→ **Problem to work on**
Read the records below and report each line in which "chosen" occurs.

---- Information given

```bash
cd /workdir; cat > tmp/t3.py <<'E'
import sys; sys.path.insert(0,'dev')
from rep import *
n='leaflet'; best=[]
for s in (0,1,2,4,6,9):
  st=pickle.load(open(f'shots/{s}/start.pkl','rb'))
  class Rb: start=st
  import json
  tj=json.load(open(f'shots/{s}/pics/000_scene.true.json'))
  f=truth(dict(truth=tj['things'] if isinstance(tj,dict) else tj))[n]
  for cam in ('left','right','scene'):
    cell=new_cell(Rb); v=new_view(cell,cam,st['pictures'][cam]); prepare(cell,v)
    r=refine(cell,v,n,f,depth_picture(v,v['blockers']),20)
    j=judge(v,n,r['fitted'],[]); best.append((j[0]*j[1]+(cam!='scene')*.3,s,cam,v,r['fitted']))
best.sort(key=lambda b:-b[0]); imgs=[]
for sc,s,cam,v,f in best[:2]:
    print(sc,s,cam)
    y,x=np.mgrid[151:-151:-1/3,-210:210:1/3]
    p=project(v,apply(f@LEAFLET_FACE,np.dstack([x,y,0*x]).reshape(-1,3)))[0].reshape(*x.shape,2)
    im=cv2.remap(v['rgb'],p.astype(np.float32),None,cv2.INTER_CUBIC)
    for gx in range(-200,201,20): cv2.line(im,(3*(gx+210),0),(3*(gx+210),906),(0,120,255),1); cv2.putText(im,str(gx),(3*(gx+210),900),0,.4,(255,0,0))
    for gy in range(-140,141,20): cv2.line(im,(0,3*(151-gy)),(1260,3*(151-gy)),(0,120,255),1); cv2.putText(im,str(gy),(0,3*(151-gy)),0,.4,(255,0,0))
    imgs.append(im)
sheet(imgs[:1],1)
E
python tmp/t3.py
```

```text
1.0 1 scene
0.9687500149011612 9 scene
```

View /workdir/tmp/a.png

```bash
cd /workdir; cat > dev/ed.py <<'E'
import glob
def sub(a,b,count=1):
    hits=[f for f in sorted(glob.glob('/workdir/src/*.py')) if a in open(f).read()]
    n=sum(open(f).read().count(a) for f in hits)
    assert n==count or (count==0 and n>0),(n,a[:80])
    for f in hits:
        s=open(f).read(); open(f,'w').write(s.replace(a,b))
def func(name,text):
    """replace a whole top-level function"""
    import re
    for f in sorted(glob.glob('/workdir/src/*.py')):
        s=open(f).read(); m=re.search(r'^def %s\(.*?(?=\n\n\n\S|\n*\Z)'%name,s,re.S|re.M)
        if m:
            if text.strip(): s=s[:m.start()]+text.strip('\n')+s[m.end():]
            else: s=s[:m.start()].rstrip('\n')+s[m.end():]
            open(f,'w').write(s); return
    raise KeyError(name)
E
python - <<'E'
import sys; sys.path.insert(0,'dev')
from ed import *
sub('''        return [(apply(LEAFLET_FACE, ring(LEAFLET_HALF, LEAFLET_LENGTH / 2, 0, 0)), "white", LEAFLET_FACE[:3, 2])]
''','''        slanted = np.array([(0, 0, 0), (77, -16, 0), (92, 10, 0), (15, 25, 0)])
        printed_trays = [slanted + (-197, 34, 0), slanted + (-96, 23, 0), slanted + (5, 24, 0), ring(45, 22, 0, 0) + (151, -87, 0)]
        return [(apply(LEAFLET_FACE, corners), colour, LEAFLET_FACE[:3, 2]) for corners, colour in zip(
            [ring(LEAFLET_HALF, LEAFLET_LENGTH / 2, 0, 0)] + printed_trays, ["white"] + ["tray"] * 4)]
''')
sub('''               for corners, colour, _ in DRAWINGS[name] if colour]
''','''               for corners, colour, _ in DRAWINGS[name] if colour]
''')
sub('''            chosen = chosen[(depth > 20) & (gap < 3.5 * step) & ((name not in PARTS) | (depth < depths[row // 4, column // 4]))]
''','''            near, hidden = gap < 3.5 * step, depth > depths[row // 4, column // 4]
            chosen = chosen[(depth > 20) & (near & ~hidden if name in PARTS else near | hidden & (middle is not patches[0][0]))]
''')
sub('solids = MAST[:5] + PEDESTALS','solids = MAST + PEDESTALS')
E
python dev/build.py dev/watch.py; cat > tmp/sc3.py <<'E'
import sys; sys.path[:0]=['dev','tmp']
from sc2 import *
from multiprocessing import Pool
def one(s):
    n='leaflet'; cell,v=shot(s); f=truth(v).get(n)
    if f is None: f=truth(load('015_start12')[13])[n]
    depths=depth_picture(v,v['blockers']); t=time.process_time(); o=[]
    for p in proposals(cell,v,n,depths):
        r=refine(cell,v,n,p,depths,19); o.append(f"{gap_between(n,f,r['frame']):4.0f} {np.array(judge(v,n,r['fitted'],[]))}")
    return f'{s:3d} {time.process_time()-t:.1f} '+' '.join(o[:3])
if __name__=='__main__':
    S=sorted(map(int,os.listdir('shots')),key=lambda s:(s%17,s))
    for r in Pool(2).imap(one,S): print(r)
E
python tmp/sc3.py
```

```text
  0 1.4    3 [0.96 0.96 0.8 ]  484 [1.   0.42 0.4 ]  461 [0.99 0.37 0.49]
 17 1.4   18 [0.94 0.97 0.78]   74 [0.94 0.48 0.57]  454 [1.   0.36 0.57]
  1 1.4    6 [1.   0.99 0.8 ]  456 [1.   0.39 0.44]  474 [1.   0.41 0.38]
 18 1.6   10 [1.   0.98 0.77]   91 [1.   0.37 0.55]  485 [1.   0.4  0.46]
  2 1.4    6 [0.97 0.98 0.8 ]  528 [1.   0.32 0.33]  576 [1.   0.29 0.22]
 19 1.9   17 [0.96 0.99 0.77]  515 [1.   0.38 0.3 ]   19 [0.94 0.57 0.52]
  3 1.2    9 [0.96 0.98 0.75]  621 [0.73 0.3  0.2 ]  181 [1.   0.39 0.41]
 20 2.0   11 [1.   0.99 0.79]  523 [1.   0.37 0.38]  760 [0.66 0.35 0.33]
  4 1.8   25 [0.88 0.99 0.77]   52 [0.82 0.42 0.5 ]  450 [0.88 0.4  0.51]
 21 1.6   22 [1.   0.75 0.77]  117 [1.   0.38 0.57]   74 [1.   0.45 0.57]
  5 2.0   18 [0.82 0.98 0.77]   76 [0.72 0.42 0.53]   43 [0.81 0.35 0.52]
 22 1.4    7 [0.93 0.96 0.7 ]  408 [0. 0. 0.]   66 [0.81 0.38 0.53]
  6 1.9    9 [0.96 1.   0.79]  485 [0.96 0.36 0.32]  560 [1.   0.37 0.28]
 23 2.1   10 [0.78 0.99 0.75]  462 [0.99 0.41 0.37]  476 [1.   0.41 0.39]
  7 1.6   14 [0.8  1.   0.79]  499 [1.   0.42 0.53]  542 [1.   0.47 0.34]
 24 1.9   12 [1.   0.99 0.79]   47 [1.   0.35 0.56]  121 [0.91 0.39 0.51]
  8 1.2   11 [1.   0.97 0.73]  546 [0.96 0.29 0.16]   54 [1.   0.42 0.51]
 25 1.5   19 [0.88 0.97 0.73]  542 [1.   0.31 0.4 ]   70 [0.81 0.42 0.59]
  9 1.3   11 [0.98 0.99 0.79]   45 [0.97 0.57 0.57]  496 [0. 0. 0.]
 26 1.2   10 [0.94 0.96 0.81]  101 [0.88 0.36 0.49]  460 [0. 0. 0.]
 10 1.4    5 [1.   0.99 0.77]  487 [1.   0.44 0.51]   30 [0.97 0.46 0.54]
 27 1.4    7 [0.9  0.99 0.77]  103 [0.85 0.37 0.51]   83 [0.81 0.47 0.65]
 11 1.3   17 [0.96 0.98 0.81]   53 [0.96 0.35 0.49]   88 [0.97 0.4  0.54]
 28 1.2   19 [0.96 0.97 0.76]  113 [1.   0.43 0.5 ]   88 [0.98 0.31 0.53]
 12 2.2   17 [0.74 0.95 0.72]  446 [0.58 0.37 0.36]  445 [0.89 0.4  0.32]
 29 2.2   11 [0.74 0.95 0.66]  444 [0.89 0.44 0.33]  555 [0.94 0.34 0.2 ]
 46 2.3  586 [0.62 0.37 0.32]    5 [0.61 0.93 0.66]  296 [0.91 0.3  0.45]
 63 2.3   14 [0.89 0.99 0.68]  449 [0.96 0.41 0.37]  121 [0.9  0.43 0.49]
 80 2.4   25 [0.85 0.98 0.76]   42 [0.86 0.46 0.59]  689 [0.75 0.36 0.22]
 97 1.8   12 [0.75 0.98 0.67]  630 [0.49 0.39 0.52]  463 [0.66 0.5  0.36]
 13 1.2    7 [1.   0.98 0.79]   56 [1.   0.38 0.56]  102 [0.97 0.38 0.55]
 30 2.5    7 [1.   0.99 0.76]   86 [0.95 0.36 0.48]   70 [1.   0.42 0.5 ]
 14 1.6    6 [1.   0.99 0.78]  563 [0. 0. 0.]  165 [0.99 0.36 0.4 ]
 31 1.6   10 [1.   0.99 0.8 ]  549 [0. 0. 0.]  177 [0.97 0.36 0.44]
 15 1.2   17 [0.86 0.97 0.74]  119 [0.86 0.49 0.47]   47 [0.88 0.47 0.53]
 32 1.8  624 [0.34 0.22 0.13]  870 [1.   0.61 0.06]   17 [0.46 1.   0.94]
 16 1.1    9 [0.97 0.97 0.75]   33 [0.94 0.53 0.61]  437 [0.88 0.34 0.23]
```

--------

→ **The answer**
sub('''            chosen = chosen[(depth > 20) & (gap < 3.5 * step) & ((name not in PARTS) | (depth < depths[row // 4, column // 4]))]
            chosen = chosen[(depth > 20) & (near & ~hidden if name in PARTS else near | hidden & (middle is not patches[0][0]))]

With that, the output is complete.